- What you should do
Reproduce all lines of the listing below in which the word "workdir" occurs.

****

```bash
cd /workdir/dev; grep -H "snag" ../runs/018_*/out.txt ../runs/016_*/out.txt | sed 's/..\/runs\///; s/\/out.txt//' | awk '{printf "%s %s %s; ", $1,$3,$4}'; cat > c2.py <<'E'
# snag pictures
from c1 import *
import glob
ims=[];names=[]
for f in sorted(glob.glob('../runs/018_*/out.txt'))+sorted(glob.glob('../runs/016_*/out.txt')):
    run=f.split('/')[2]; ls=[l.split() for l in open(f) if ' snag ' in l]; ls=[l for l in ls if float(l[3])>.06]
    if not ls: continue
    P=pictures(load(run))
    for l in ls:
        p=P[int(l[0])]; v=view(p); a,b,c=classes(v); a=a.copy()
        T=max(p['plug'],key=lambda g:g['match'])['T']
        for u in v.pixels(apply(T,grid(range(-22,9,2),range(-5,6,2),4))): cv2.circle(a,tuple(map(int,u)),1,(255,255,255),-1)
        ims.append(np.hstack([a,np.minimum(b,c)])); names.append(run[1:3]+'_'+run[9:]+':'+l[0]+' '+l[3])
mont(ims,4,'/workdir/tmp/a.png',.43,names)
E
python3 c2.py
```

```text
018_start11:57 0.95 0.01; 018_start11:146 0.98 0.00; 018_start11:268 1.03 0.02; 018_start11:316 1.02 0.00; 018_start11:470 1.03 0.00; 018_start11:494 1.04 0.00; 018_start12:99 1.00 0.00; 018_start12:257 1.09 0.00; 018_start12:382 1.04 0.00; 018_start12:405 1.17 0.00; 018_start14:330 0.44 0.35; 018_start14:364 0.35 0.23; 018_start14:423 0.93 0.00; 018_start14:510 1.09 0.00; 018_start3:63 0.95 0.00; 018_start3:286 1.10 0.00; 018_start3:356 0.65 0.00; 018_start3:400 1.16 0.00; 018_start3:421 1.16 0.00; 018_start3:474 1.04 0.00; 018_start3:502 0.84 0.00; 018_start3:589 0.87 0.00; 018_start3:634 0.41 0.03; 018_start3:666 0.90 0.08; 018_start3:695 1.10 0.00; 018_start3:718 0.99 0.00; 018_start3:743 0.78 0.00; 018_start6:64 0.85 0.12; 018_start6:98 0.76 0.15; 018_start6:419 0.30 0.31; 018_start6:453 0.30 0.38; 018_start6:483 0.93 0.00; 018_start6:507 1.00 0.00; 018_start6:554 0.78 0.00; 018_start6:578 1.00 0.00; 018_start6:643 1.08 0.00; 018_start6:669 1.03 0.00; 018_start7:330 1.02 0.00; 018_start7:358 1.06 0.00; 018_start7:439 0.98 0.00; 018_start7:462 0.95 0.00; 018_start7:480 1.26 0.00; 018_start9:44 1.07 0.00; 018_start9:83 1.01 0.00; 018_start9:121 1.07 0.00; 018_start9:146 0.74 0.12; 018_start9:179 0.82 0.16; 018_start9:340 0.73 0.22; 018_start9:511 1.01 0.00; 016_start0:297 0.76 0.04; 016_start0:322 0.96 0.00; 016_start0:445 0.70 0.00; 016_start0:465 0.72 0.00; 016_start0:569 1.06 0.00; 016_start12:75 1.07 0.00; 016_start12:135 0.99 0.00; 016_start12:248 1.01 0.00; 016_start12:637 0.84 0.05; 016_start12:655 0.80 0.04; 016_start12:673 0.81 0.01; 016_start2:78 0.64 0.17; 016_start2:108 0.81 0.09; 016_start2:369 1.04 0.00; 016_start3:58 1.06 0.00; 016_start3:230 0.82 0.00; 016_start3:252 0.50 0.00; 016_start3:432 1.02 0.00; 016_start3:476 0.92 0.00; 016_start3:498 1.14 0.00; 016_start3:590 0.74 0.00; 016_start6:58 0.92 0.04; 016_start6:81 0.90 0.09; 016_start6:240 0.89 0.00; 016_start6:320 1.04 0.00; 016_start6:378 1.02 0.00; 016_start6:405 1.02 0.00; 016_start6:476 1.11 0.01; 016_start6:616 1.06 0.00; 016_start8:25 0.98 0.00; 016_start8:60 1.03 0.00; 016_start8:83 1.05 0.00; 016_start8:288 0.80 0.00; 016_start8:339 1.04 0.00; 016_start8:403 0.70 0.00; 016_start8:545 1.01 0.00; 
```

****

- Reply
cd /workdir/dev; grep -H "snag" ../runs/018_*/out.txt ../runs/016_*/out.txt | sed 's/..\/runs\///; s/\/out.txt//' | awk '{printf "%s %s %s; ", $1,$3,$4}'; cat > c2.py <<'E'
mont(ims,4,'/workdir/tmp/a.png',.43,names)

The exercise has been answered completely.